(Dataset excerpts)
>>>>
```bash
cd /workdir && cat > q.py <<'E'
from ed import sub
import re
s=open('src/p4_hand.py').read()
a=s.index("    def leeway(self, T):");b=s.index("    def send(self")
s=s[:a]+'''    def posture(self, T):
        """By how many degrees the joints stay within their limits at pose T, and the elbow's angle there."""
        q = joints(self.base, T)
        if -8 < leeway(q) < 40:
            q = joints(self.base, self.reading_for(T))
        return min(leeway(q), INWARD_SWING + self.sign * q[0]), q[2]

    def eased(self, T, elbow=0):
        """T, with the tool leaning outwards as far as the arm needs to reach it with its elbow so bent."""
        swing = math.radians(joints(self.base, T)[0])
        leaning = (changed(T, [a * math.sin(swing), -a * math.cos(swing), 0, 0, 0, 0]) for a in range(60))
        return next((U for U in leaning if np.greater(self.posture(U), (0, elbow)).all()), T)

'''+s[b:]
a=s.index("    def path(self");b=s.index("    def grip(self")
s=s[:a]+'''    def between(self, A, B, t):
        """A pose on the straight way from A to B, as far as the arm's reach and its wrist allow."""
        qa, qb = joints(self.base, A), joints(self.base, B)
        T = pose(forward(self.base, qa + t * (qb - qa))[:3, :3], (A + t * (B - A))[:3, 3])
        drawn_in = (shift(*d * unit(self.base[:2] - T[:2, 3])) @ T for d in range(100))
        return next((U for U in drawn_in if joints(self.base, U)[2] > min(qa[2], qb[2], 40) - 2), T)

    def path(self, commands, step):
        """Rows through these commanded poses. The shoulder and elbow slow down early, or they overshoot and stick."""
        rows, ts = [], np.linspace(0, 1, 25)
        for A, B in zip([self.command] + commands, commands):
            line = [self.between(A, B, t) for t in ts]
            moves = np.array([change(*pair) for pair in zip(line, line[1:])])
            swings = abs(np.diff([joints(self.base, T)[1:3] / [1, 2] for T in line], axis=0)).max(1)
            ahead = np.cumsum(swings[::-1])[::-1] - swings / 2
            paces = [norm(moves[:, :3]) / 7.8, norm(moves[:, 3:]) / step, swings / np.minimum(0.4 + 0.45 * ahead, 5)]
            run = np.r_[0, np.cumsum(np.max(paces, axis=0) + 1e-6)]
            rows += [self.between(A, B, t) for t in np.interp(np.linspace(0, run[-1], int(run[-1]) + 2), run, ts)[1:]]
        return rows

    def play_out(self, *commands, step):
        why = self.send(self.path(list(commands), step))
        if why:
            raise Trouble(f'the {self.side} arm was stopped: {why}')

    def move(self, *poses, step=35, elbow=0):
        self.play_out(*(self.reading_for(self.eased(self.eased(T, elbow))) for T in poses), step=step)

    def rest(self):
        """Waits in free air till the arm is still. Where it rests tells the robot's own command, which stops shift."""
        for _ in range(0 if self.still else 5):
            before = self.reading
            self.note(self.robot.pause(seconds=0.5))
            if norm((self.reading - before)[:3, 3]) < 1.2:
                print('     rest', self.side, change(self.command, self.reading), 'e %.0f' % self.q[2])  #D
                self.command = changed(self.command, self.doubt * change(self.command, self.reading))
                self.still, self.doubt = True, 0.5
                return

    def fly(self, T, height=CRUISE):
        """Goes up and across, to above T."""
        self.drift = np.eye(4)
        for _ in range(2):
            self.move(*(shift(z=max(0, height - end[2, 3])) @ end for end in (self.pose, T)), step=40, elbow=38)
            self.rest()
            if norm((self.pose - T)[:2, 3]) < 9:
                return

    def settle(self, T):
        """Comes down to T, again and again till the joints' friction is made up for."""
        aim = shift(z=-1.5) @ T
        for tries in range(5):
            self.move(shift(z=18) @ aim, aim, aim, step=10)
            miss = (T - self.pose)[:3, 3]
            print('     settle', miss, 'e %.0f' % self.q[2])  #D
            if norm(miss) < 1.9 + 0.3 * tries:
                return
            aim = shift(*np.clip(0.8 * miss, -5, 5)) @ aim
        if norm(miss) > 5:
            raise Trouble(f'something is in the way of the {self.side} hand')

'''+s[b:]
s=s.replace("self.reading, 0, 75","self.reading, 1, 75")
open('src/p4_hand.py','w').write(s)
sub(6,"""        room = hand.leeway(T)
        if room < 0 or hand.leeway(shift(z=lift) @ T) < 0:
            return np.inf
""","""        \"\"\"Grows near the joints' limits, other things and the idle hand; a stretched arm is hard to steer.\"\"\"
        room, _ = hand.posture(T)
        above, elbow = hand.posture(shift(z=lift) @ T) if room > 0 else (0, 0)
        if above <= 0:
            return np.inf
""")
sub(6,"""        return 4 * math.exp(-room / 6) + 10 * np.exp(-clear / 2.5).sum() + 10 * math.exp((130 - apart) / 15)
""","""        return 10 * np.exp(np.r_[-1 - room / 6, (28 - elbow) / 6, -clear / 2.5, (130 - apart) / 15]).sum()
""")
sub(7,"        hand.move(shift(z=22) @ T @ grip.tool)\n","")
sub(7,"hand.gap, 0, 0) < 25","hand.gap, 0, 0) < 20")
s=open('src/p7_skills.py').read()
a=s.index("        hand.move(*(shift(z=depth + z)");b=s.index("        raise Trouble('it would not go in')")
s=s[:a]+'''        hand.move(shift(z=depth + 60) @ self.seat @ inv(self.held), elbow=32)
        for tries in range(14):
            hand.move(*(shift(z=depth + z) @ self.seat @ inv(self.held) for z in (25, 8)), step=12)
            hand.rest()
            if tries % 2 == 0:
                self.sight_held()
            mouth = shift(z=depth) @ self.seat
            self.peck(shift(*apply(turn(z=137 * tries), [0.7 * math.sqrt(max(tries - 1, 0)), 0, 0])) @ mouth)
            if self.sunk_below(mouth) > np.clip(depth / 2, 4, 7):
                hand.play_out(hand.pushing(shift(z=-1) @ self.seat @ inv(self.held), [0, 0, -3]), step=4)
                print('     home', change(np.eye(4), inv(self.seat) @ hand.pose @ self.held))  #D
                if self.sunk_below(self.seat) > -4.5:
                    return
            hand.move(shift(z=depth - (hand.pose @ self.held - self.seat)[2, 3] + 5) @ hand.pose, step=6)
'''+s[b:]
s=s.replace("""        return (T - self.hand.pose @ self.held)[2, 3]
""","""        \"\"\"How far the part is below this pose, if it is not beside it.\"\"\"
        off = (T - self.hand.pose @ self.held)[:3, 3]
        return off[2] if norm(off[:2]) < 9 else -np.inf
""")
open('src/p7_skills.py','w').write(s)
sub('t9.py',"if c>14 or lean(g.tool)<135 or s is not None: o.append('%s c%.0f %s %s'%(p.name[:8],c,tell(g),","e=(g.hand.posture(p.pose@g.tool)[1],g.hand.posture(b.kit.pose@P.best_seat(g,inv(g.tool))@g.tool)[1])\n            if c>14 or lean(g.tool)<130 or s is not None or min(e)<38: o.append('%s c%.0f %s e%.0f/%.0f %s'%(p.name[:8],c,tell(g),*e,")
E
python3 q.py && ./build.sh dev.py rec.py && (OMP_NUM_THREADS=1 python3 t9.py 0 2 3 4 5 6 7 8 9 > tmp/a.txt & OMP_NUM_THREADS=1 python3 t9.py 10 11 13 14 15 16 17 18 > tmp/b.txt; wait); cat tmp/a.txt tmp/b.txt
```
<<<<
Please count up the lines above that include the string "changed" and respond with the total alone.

2